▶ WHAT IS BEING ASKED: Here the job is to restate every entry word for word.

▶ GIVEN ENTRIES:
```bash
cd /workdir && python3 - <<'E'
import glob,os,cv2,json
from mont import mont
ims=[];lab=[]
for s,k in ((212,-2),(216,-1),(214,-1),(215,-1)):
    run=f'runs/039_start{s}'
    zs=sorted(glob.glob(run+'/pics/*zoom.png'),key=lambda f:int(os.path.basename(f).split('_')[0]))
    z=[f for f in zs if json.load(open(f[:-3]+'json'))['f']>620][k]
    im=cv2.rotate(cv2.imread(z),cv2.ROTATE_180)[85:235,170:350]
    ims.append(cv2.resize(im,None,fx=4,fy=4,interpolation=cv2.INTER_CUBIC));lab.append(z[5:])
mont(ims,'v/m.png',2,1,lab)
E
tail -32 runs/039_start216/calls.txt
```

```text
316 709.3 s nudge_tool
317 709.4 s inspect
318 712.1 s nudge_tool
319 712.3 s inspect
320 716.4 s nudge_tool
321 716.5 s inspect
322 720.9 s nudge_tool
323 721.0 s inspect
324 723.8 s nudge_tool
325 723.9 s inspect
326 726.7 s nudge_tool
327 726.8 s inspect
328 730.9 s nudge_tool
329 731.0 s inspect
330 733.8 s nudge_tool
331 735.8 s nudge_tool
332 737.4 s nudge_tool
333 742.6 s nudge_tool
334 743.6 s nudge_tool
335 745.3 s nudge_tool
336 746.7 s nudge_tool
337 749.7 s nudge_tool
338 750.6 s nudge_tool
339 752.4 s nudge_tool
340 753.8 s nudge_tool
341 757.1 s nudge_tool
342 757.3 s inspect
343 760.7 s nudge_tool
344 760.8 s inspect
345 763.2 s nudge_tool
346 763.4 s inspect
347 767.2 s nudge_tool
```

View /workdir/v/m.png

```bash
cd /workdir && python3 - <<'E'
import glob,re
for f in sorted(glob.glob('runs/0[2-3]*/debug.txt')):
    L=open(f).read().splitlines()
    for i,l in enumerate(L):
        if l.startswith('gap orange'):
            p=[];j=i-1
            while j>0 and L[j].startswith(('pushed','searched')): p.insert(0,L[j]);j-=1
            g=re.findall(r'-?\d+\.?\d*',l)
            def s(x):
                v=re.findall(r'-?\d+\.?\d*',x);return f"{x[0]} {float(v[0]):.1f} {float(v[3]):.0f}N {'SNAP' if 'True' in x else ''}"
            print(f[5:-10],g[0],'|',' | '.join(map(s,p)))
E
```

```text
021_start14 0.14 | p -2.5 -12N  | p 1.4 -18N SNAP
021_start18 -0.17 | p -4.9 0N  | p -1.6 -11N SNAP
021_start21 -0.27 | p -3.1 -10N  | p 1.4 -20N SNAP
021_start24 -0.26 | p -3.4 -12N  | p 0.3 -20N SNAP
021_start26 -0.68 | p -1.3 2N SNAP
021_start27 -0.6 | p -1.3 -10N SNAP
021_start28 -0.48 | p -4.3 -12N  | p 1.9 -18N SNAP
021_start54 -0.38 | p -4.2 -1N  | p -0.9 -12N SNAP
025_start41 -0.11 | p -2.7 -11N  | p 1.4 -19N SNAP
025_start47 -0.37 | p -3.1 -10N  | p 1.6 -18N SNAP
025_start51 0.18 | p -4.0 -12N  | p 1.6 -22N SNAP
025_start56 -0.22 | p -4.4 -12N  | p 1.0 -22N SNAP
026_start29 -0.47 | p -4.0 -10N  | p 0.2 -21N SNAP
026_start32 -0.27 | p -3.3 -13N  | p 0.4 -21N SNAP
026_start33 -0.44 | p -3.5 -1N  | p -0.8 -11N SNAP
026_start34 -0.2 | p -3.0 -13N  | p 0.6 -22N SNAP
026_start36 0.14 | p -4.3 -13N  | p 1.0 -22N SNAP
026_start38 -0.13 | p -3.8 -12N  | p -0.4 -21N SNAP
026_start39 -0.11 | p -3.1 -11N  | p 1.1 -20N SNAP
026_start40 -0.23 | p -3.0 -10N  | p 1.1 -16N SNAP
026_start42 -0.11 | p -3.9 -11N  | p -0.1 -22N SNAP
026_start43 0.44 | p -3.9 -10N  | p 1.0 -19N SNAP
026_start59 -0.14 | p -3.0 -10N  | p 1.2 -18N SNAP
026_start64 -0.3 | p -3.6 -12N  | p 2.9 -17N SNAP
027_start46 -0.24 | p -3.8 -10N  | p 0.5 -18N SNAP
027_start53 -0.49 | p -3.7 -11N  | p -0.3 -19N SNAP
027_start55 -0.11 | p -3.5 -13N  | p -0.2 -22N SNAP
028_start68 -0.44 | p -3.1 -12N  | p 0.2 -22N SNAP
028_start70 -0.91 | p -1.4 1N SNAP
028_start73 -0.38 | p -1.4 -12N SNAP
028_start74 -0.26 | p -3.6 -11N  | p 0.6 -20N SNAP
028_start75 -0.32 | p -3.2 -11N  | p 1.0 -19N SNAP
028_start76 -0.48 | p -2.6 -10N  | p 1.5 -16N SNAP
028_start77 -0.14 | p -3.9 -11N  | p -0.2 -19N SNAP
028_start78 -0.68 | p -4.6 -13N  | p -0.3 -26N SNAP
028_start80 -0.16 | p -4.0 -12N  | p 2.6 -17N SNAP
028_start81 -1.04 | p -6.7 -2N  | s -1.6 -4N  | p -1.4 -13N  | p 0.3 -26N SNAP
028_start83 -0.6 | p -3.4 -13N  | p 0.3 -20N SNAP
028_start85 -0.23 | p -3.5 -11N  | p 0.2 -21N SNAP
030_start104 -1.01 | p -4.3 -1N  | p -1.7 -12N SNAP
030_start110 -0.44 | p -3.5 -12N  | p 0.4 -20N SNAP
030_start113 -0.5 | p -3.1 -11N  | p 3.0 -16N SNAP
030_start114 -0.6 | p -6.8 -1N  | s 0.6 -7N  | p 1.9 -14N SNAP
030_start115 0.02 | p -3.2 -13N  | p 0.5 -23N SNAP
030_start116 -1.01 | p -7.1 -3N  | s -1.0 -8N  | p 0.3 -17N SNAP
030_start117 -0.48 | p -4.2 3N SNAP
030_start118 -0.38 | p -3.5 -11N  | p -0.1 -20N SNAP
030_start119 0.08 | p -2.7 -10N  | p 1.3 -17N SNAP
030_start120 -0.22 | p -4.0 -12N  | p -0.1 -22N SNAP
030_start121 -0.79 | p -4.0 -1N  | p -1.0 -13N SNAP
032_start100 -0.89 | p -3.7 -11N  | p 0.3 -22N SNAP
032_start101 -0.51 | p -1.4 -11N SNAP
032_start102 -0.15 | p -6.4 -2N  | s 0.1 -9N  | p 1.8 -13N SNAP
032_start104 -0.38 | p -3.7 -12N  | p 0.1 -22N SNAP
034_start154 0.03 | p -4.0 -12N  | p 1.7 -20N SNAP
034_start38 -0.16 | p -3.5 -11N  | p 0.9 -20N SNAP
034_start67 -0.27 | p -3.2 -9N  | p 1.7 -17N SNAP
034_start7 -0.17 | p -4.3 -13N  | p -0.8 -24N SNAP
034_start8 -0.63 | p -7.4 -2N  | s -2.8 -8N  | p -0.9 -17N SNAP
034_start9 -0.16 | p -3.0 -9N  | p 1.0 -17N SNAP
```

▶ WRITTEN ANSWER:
```bash
cd /workdir && python3 - <<'E'
import glob,os,cv2,json
from mont import mont
ims=[];lab=[]
for s,k in ((212,-2),(216,-1),(214,-1),(215,-1)):
    run=f'runs/039_start{s}'
    zs=sorted(glob.glob(run+'/pics/*zoom.png'),key=lambda f:int(os.path.basename(f).split('_')[0]))
    z=[f for f in zs if json.load(open(f[:-3]+'json'))['f']>620][k]
    im=cv2.rotate(cv2.imread(z),cv2.ROTATE_180)[85:235,170:350]
    ims.append(cv2.resize(im,None,fx=4,fy=4,interpolation=cv2.INTER_CUBIC));lab.append(z[5:])
mont(ims,'v/m.png',2,1,lab)
E
tail -32 runs/039_start216/calls.txt
```

```text
316 709.3 s nudge_tool
317 709.4 s inspect
318 712.1 s nudge_tool
319 712.3 s inspect
320 716.4 s nudge_tool
321 716.5 s inspect
322 720.9 s nudge_tool
323 721.0 s inspect
324 723.8 s nudge_tool
325 723.9 s inspect
326 726.7 s nudge_tool
327 726.8 s inspect
328 730.9 s nudge_tool
329 731.0 s inspect
330 733.8 s nudge_tool
331 735.8 s nudge_tool
332 737.4 s nudge_tool
333 742.6 s nudge_tool
334 743.6 s nudge_tool
335 745.3 s nudge_tool
336 746.7 s nudge_tool
337 749.7 s nudge_tool
338 750.6 s nudge_tool
339 752.4 s nudge_tool
340 753.8 s nudge_tool
341 757.1 s nudge_tool
342 757.3 s inspect
343 760.7 s nudge_tool
344 760.8 s inspect
345 763.2 s nudge_tool
346 763.4 s inspect
347 767.2 s nudge_tool
```

View /workdir/v/m.png

```bash
cd /workdir && python3 - <<'E'
import glob,re
for f in sorted(glob.glob('runs/0[2-3]*/debug.txt')):
    L=open(f).read().splitlines()
    for i,l in enumerate(L):
        if l.startswith('gap orange'):
            p=[];j=i-1
            while j>0 and L[j].startswith(('pushed','searched')): p.insert(0,L[j]);j-=1
            g=re.findall(r'-?\d+\.?\d*',l)
            def s(x):
                v=re.findall(r'-?\d+\.?\d*',x);return f"{x[0]} {float(v[0]):.1f} {float(v[3]):.0f}N {'SNAP' if 'True' in x else ''}"
            print(f[5:-10],g[0],'|',' | '.join(map(s,p)))
E
```

```text
021_start14 0.14 | p -2.5 -12N  | p 1.4 -18N SNAP
021_start18 -0.17 | p -4.9 0N  | p -1.6 -11N SNAP
021_start21 -0.27 | p -3.1 -10N  | p 1.4 -20N SNAP
021_start24 -0.26 | p -3.4 -12N  | p 0.3 -20N SNAP
021_start26 -0.68 | p -1.3 2N SNAP
021_start27 -0.6 | p -1.3 -10N SNAP
021_start28 -0.48 | p -4.3 -12N  | p 1.9 -18N SNAP
021_start54 -0.38 | p -4.2 -1N  | p -0.9 -12N SNAP
025_start41 -0.11 | p -2.7 -11N  | p 1.4 -19N SNAP
025_start47 -0.37 | p -3.1 -10N  | p 1.6 -18N SNAP
025_start51 0.18 | p -4.0 -12N  | p 1.6 -22N SNAP
025_start56 -0.22 | p -4.4 -12N  | p 1.0 -22N SNAP
026_start29 -0.47 | p -4.0 -10N  | p 0.2 -21N SNAP
026_start32 -0.27 | p -3.3 -13N  | p 0.4 -21N SNAP
026_start33 -0.44 | p -3.5 -1N  | p -0.8 -11N SNAP
026_start34 -0.2 | p -3.0 -13N  | p 0.6 -22N SNAP
026_start36 0.14 | p -4.3 -13N  | p 1.0 -22N SNAP
026_start38 -0.13 | p -3.8 -12N  | p -0.4 -21N SNAP
026_start39 -0.11 | p -3.1 -11N  | p 1.1 -20N SNAP
026_start40 -0.23 | p -3.0 -10N  | p 1.1 -16N SNAP
026_start42 -0.11 | p -3.9 -11N  | p -0.1 -22N SNAP
026_start43 0.44 | p -3.9 -10N  | p 1.0 -19N SNAP
026_start59 -0.14 | p -3.0 -10N  | p 1.2 -18N SNAP
026_start64 -0.3 | p -3.6 -12N  | p 2.9 -17N SNAP
027_start46 -0.24 | p -3.8 -10N  | p 0.5 -18N SNAP
027_start53 -0.49 | p -3.7 -11N  | p -0.3 -19N SNAP
027_start55 -0.11 | p -3.5 -13N  | p -0.2 -22N SNAP
028_start68 -0.44 | p -3.1 -12N  | p 0.2 -22N SNAP
028_start70 -0.91 | p -1.4 1N SNAP
028_start73 -0.38 | p -1.4 -12N SNAP
028_start74 -0.26 | p -3.6 -11N  | p 0.6 -20N SNAP
028_start75 -0.32 | p -3.2 -11N  | p 1.0 -19N SNAP
028_start76 -0.48 | p -2.6 -10N  | p 1.5 -16N SNAP
028_start77 -0.14 | p -3.9 -11N  | p -0.2 -19N SNAP
028_start78 -0.68 | p -4.6 -13N  | p -0.3 -26N SNAP
028_start80 -0.16 | p -4.0 -12N  | p 2.6 -17N SNAP
028_start81 -1.04 | p -6.7 -2N  | s -1.6 -4N  | p -1.4 -13N  | p 0.3 -26N SNAP
028_start83 -0.6 | p -3.4 -13N  | p 0.3 -20N SNAP
028_start85 -0.23 | p -3.5 -11N  | p 0.2 -21N SNAP
030_start104 -1.01 | p -4.3 -1N  | p -1.7 -12N SNAP
030_start110 -0.44 | p -3.5 -12N  | p 0.4 -20N SNAP
030_start113 -0.5 | p -3.1 -11N  | p 3.0 -16N SNAP
030_start114 -0.6 | p -6.8 -1N  | s 0.6 -7N  | p 1.9 -14N SNAP
030_start115 0.02 | p -3.2 -13N  | p 0.5 -23N SNAP
030_start116 -1.01 | p -7.1 -3N  | s -1.0 -8N  | p 0.3 -17N SNAP
030_start117 -0.48 | p -4.2 3N SNAP
030_start118 -0.38 | p -3.5 -11N  | p -0.1 -20N SNAP
030_start119 0.08 | p -2.7 -10N  | p 1.3 -17N SNAP
030_start120 -0.22 | p -4.0 -12N  | p -0.1 -22N SNAP
030_start121 -0.79 | p -4.0 -1N  | p -1.0 -13N SNAP
032_start100 -0.89 | p -3.7 -11N  | p 0.3 -22N SNAP
032_start101 -0.51 | p -1.4 -11N SNAP
032_start102 -0.15 | p -6.4 -2N  | s 0.1 -9N  | p 1.8 -13N SNAP
032_start104 -0.38 | p -3.7 -12N  | p 0.1 -22N SNAP
034_start154 0.03 | p -4.0 -12N  | p 1.7 -20N SNAP
034_start38 -0.16 | p -3.5 -11N  | p 0.9 -20N SNAP
034_start67 -0.27 | p -3.2 -9N  | p 1.7 -17N SNAP
034_start7 -0.17 | p -4.3 -13N  | p -0.8 -24N SNAP
034_start8 -0.63 | p -7.4 -2N  | s -2.8 -8N  | p -0.9 -17N SNAP
034_start9 -0.16 | p -3.0 -9N  | p 1.0 -17N SNAP
```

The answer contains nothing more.